With the help of Ava, Heather and a journalist, Ewan, he rescues the creature they call ‘Sandy’ and goes on the run.

But they aren’t the only ones with an interest in the alien … close behind are Ava’s husband, the police and a government unit who wants to capture the creature, at all costs. And Sandy’s arrival may have implications beyond anything anyone could imagine…

Review

The Space Between Us is rather different from The Skelf’s series, where my reading of Doug Johnstone’s books began. This is a bit sci-fi, rather than crime, which The Skelfs is. I have to say though, for someone, like me, who only dips in and out of sci-fi, like me, this is a very good and compelling book. It is more than just sci-fi. It is more about what connects people and their lives.

The Space Between Us is set in Edinburgh and what links 3 people is that that they suffer some strange after effects after a meteor hits and an odd creature emerges. There is Lennox, a troubled teenager with no family. He is 16 and of mixed-race and is being brought up in a home. You find him around Portobello. Ava is in Longniddrey, is pregnant and trying to escape an abusive husband and Heather is grieving and has cancer. Strange streaks occur in the sky and everyone is affected and then the next day, it is as though the strokes they suffered from didn’t happen.
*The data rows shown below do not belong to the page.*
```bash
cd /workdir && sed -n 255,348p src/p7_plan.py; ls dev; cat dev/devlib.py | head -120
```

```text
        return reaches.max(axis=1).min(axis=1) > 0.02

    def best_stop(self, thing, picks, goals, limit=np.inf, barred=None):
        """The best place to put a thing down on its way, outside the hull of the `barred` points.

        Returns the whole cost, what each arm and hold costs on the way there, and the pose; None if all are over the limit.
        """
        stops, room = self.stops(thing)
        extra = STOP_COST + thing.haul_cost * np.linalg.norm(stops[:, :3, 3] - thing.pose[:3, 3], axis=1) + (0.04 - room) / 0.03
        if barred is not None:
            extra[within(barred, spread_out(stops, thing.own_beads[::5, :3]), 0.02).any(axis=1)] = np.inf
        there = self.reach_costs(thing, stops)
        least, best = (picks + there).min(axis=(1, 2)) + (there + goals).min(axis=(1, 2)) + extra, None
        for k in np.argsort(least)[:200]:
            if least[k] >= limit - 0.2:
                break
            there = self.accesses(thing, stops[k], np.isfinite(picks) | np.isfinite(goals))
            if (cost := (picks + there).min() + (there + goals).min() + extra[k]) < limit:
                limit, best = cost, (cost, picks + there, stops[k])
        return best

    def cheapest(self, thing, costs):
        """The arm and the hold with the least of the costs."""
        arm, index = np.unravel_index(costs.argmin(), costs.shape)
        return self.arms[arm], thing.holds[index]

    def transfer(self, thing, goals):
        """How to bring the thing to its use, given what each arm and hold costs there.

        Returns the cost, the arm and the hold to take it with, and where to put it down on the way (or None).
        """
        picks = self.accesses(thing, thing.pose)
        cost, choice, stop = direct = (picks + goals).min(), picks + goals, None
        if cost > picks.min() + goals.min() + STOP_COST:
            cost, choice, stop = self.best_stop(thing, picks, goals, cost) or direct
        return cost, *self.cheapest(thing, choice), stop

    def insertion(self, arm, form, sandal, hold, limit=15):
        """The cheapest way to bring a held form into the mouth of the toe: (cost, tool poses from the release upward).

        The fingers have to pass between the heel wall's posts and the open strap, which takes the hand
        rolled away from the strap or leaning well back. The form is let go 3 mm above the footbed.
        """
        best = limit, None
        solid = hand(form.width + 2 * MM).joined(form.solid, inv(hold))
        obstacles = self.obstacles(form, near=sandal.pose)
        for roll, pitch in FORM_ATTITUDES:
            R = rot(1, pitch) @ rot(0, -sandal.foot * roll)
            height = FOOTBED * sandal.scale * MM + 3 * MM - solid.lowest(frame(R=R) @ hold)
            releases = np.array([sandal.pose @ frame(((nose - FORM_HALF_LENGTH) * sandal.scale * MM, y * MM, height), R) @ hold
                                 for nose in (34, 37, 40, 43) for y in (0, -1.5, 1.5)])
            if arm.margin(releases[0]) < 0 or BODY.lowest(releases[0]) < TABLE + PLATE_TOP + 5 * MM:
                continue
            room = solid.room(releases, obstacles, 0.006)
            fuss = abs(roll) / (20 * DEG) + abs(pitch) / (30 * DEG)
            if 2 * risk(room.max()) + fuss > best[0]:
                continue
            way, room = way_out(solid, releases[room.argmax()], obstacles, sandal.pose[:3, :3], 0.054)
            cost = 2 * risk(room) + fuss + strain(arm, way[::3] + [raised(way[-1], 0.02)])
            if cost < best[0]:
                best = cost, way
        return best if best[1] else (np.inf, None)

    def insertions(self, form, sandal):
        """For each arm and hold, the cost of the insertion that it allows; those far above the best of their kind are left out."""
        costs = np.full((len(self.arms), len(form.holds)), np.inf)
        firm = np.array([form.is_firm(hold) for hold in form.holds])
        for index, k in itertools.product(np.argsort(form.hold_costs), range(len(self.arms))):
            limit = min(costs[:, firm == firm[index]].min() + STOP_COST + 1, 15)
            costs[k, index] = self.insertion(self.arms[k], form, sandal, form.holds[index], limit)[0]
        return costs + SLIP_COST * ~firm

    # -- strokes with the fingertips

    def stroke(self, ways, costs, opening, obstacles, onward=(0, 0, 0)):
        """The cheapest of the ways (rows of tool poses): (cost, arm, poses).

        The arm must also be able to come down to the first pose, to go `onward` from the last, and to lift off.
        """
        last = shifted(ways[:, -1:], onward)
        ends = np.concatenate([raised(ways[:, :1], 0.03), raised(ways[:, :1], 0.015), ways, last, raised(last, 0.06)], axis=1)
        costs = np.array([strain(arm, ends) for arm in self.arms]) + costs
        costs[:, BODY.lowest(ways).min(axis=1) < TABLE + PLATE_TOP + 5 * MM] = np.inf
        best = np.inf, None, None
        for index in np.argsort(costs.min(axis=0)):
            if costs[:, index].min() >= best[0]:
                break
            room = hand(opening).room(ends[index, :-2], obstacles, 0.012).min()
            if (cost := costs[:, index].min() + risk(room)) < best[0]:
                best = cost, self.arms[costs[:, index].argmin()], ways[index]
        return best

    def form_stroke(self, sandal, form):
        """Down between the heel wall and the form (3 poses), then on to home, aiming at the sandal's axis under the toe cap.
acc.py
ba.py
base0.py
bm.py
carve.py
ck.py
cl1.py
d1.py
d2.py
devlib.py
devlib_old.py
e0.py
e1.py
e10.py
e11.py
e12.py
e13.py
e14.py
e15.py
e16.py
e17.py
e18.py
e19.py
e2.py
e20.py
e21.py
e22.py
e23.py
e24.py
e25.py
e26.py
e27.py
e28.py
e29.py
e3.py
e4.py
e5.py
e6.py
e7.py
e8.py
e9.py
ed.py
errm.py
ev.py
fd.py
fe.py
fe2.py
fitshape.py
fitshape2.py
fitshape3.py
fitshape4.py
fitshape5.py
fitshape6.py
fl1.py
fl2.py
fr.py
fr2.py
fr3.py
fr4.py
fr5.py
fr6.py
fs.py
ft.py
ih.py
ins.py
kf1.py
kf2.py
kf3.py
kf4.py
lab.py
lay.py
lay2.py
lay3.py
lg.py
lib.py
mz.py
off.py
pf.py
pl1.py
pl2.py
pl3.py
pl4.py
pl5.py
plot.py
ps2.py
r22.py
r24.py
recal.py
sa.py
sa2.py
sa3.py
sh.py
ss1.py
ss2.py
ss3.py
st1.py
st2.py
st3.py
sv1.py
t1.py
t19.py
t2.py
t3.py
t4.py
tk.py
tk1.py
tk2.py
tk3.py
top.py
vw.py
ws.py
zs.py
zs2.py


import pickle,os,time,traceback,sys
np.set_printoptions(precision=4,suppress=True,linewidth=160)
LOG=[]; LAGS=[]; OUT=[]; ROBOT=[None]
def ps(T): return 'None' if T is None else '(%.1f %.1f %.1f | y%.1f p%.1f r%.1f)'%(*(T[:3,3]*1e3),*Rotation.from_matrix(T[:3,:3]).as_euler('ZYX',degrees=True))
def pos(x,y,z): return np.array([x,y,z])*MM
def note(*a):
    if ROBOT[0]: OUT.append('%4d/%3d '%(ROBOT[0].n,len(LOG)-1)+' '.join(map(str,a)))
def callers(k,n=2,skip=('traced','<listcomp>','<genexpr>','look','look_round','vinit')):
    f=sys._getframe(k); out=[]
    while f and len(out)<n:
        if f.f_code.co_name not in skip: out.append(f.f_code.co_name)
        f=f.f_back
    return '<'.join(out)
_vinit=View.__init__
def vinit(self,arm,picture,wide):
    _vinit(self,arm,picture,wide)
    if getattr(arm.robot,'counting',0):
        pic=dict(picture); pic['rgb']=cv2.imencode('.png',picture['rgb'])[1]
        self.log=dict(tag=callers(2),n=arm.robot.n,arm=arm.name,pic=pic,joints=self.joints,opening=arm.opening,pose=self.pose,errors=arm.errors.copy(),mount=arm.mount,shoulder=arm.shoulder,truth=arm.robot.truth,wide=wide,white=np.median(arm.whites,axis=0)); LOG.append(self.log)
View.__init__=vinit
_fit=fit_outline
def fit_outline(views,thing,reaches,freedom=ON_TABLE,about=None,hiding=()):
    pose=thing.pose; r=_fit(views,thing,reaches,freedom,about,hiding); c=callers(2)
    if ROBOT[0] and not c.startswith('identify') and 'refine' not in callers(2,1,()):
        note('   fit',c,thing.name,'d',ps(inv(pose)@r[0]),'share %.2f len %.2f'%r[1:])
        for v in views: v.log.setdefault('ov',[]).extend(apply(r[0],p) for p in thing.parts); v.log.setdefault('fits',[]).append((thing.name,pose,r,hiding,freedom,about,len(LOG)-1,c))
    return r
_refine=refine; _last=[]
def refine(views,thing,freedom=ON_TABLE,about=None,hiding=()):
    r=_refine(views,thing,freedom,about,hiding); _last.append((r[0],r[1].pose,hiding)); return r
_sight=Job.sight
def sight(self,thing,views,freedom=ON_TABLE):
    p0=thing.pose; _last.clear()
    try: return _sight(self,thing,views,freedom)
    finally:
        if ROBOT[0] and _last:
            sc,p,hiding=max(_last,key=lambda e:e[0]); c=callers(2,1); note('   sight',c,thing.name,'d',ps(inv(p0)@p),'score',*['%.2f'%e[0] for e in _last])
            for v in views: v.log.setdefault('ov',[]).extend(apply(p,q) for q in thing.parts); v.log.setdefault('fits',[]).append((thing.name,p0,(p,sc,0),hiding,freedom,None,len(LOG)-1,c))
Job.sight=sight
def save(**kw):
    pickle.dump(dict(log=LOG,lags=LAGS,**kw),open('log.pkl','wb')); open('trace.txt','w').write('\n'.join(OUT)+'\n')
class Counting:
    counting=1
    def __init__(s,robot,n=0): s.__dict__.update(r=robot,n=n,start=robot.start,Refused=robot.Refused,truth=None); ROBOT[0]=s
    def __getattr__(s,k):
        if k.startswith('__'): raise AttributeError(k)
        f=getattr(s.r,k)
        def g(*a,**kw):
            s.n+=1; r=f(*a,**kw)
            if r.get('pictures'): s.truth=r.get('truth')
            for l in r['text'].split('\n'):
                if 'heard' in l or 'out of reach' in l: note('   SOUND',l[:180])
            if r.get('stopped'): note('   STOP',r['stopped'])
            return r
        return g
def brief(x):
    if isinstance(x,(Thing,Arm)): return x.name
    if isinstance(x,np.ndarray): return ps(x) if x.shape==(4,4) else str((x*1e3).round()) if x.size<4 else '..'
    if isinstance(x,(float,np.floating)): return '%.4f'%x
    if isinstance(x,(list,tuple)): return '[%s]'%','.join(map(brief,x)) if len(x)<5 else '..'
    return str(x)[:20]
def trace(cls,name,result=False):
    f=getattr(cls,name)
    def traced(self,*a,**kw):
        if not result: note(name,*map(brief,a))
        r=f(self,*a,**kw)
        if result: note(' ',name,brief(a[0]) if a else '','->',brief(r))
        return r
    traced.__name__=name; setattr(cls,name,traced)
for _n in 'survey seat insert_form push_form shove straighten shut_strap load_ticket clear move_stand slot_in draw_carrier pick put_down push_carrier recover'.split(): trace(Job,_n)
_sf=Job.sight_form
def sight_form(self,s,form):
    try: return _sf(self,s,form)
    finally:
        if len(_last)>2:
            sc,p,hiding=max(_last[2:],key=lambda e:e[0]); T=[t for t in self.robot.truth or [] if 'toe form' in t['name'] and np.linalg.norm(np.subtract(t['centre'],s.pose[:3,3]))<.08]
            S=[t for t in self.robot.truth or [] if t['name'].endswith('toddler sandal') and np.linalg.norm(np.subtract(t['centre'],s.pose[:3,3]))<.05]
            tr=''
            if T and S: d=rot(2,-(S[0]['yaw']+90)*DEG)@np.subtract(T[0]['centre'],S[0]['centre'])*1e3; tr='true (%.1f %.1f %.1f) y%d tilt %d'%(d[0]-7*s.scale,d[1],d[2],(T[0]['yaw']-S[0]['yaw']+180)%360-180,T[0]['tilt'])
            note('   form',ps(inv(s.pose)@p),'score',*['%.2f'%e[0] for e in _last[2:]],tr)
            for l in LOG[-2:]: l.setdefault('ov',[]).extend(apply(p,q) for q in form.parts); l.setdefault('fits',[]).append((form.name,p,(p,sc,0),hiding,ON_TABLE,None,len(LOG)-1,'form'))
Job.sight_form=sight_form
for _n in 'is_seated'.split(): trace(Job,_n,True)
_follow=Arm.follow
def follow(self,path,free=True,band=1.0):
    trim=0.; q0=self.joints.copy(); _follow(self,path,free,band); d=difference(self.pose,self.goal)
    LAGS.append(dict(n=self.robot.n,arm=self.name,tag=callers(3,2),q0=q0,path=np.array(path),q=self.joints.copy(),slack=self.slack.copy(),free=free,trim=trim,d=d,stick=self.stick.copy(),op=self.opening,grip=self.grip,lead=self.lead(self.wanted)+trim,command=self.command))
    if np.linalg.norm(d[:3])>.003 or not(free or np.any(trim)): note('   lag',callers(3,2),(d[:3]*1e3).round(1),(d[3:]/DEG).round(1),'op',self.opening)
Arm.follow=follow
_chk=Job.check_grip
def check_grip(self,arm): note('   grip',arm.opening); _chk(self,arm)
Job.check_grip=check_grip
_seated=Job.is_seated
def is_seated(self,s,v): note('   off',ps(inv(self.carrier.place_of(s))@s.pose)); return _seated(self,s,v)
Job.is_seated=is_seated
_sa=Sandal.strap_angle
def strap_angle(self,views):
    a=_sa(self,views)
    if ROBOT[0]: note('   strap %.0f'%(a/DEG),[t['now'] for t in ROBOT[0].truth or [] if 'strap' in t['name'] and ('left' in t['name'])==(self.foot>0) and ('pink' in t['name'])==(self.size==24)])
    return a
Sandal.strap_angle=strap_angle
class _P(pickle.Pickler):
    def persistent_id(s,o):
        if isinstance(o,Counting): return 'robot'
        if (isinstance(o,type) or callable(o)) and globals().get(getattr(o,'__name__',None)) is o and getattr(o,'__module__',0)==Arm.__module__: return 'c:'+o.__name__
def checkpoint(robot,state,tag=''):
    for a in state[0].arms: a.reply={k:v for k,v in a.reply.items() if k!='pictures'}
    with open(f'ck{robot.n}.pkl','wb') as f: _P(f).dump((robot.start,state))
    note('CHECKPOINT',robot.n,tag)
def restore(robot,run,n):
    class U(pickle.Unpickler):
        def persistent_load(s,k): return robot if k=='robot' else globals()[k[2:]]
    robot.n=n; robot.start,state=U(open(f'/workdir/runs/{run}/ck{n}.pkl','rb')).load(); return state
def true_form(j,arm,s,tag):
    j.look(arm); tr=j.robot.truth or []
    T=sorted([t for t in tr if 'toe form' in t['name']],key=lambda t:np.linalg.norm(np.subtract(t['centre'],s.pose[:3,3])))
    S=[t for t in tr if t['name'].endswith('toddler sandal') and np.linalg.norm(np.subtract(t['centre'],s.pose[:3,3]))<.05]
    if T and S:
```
It is an intriguing tale that also has readers sweeping across Scotland, around and out of Edinburgh and the city centre’s surrounding areas.
It also seems to be a premise of bringing “Sandy” the alien to earth and creating compassion to those who arrive in your country, wherever they come from seems to be one of the overarching messages. It becomes a story about community and an idea that there are perhaps bigger things than humans and bigger things that you’re living through right now. It seems that in the space between us is connections and that need for connections, however they  are made and communicated, as well as place that is safe and to have a sense of belonging. Each character is seems to be desiring and needing this in what is a book full of different emotions. So, as much as it is sci-fi, there is also a human story running through it.

Having read The Space Between Us for review, thanks to Orenda Books and Random T. Tours who invited me to and provided a book, I was pleasantly surprised at how good this was, even though it is not my usual genre, more a genre I dip in and out of here and there. So, ultimately it is a book I recommend to both sci-fi fans and non-sci-fi fans alike.

About the Author

Doug Johnstone is the author of fourteen previous novels, most recently Black Hearts (2022). The Big Chill (2020) was longlisted for the Theakston Crime Novel of the Year and three of his books, A Dark Matter (2020), Breakers (2019) and The Jump (2015), have been shortlisted for the McIlvanney Prize for Scottish Crime Novel of the Year. He’s taught creative writing and been writer in residence at various institutions over the last decade, and has been an arts journalist for over twenty years.

Doug is a songwriter and musician with six albums and three EPs released, and he plays drums for the Fun Lovin’ Crime Writers, a band of writers. He’s also co-founder of the Scotland Writers Football Club, and has a PhD in nuclear physics.